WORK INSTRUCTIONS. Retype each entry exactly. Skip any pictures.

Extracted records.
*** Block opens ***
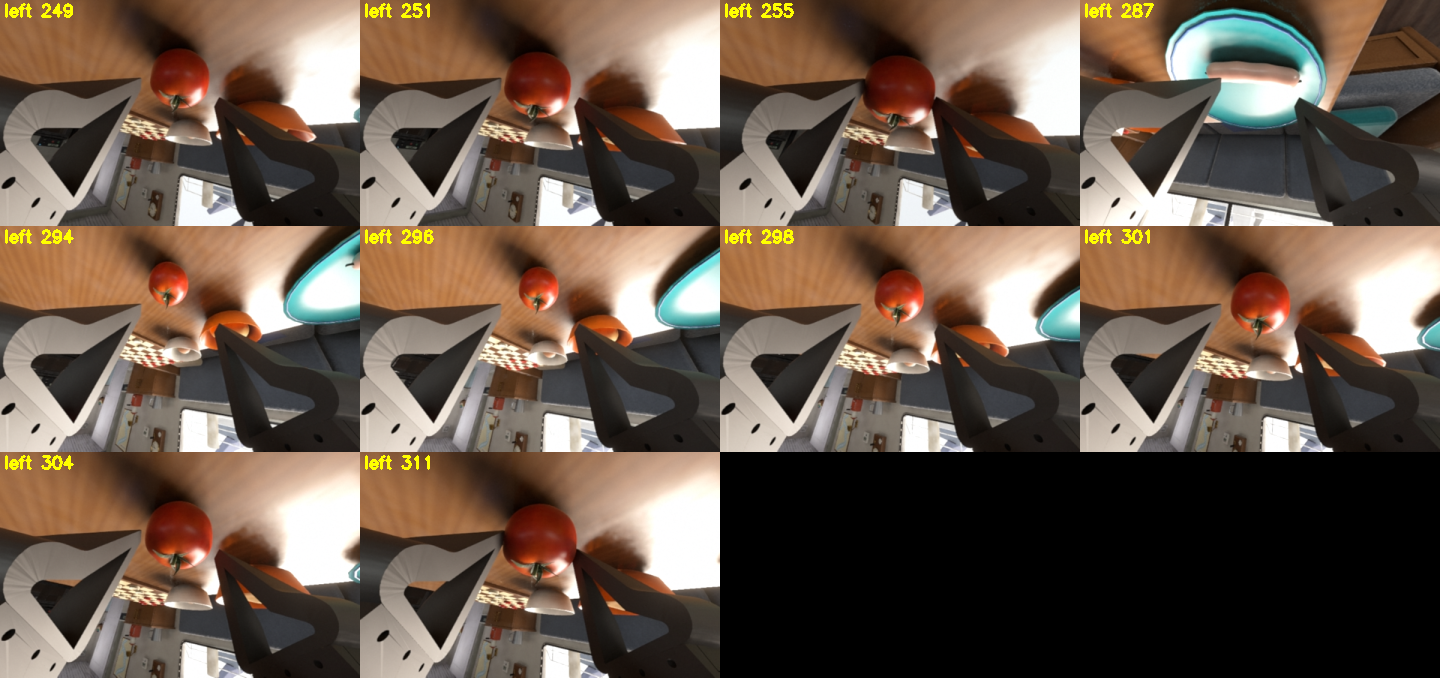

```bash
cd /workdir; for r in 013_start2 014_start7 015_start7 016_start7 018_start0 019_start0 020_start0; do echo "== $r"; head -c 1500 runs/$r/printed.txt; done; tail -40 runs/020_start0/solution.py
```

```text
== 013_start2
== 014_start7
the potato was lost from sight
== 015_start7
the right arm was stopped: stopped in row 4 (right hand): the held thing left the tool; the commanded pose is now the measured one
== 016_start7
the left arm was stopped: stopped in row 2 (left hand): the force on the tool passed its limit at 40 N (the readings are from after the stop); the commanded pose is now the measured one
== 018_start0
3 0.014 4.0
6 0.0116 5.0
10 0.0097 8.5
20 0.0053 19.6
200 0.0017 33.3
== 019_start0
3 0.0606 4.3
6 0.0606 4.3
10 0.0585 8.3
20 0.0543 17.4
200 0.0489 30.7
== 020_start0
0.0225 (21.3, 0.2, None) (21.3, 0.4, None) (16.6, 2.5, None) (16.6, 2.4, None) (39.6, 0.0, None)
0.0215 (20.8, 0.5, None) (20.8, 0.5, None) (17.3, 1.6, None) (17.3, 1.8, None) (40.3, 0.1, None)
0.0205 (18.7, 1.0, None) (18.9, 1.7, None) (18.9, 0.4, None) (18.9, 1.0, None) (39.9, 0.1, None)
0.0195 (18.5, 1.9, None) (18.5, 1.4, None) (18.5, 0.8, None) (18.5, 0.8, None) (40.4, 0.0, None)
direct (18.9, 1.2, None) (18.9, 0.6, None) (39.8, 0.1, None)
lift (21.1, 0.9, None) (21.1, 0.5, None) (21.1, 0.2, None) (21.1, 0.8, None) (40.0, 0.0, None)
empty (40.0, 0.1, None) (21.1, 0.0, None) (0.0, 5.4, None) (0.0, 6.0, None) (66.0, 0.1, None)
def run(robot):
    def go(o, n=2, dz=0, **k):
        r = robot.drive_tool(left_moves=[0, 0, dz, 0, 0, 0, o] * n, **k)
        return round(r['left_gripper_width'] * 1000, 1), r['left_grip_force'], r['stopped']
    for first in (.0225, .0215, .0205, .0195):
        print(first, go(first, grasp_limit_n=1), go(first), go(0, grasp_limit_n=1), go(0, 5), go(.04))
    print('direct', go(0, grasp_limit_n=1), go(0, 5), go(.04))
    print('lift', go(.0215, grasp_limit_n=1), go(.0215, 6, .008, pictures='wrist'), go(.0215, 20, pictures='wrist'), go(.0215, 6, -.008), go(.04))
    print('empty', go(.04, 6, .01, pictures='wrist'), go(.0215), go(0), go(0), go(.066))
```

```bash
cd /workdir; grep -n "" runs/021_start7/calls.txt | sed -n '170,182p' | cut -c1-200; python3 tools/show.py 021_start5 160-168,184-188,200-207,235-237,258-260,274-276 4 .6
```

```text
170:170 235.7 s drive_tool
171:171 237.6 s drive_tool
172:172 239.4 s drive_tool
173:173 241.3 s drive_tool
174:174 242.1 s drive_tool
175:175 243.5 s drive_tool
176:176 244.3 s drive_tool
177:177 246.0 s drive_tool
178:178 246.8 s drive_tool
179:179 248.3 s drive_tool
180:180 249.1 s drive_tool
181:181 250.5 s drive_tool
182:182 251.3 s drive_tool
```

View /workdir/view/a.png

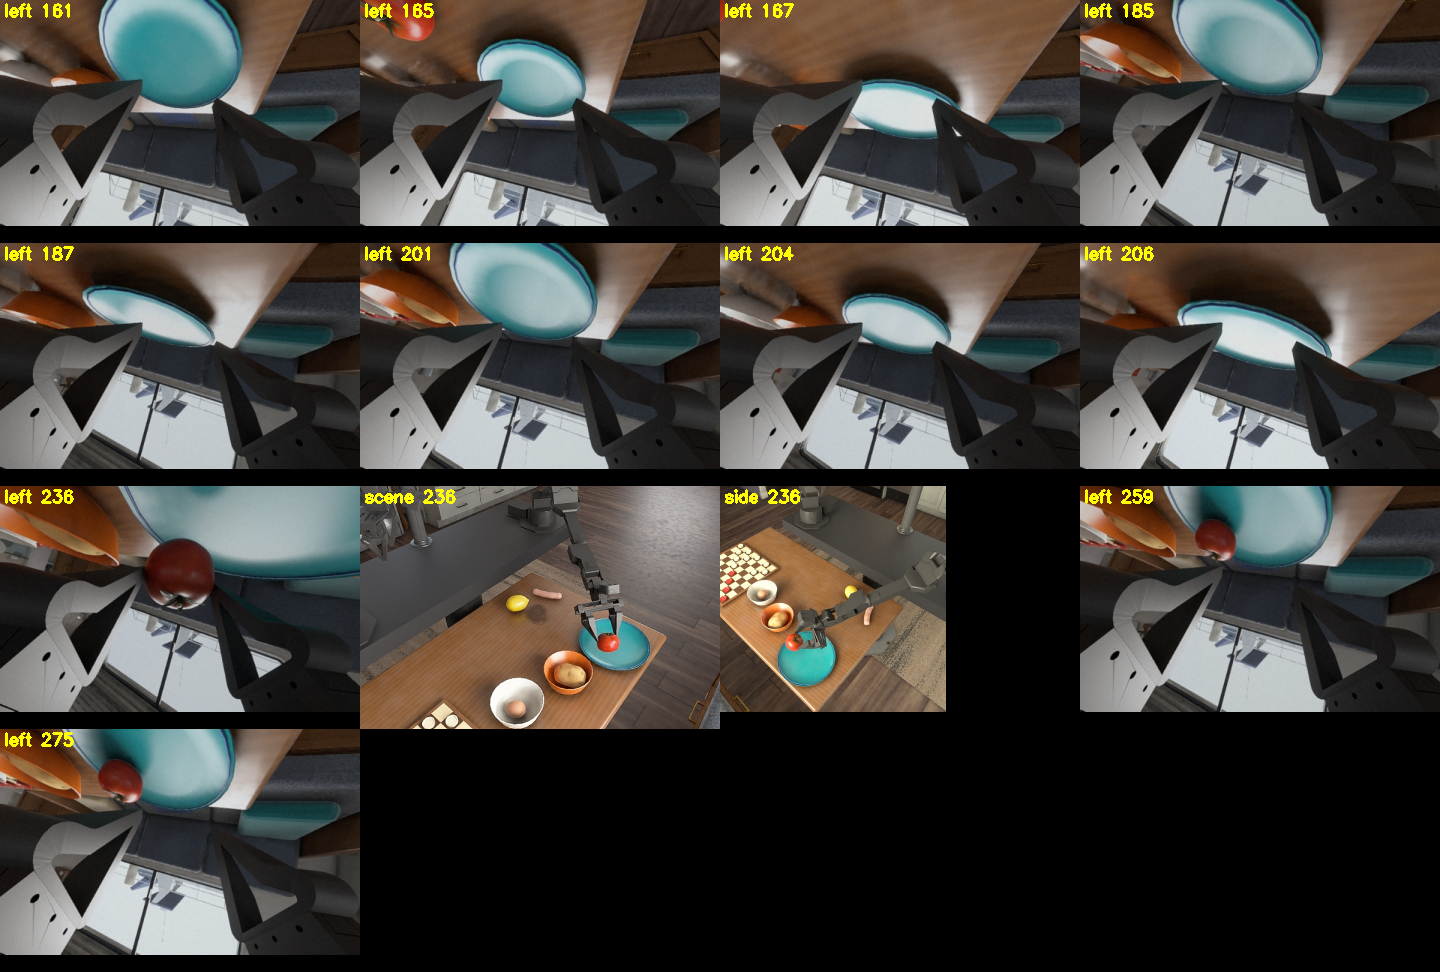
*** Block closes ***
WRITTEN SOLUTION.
```bash
cd /workdir; for r in 013_start2 014_start7 015_start7 016_start7 018_start0 019_start0 020_start0; do echo "== $r"; head -c 1500 runs/$r/printed.txt; done; tail -40 runs/020_start0/solution.py
```

```text
== 013_start2
== 014_start7
the potato was lost from sight
== 015_start7
the right arm was stopped: stopped in row 4 (right hand): the held thing left the tool; the commanded pose is now the measured one
== 016_start7
the left arm was stopped: stopped in row 2 (left hand): the force on the tool passed its limit at 40 N (the readings are from after the stop); the commanded pose is now the measured one
== 018_start0
3 0.014 4.0
6 0.0116 5.0
10 0.0097 8.5
20 0.0053 19.6
200 0.0017 33.3
== 019_start0
3 0.0606 4.3
6 0.0606 4.3
10 0.0585 8.3
20 0.0543 17.4
200 0.0489 30.7
== 020_start0
0.0225 (21.3, 0.2, None) (21.3, 0.4, None) (16.6, 2.5, None) (16.6, 2.4, None) (39.6, 0.0, None)
0.0215 (20.8, 0.5, None) (20.8, 0.5, None) (17.3, 1.6, None) (17.3, 1.8, None) (40.3, 0.1, None)
0.0205 (18.7, 1.0, None) (18.9, 1.7, None) (18.9, 0.4, None) (18.9, 1.0, None) (39.9, 0.1, None)
0.0195 (18.5, 1.9, None) (18.5, 1.4, None) (18.5, 0.8, None) (18.5, 0.8, None) (40.4, 0.0, None)
direct (18.9, 1.2, None) (18.9, 0.6, None) (39.8, 0.1, None)
lift (21.1, 0.9, None) (21.1, 0.5, None) (21.1, 0.2, None) (21.1, 0.8, None) (40.0, 0.0, None)
empty (40.0, 0.1, None) (21.1, 0.0, None) (0.0, 5.4, None) (0.0, 6.0, None) (66.0, 0.1, None)
def run(robot):
    def go(o, n=2, dz=0, **k):
        r = robot.drive_tool(left_moves=[0, 0, dz, 0, 0, 0, o] * n, **k)
        return round(r['left_gripper_width'] * 1000, 1), r['left_grip_force'], r['stopped']
    for first in (.0225, .0215, .0205, .0195):
        print(first, go(first, grasp_limit_n=1), go(first), go(0, grasp_limit_n=1), go(0, 5), go(.04))
    print('direct', go(0, grasp_limit_n=1), go(0, 5), go(.04))
    print('lift', go(.0215, grasp_limit_n=1), go(.0215, 6, .008, pictures='wrist'), go(.0215, 20, pictures='wrist'), go(.0215, 6, -.008), go(.04))
    print('empty', go(.04, 6, .01, pictures='wrist'), go(.0215), go(0), go(0), go(.066))
```

```bash
cd /workdir; grep -n "" runs/021_start7/calls.txt | sed -n '170,182p' | cut -c1-200; python3 tools/show.py 021_start5 160-168,184-188,200-207,235-237,258-260,274-276 4 .6
```

```text
170:170 235.7 s drive_tool
171:171 237.6 s drive_tool
172:172 239.4 s drive_tool
173:173 241.3 s drive_tool
174:174 242.1 s drive_tool
175:175 243.5 s drive_tool
176:176 244.3 s drive_tool
177:177 246.0 s drive_tool
178:178 246.8 s drive_tool
179:179 248.3 s drive_tool
180:180 249.1 s drive_tool
181:181 250.5 s drive_tool
182:182 251.3 s drive_tool
```

View /workdir/view/a.png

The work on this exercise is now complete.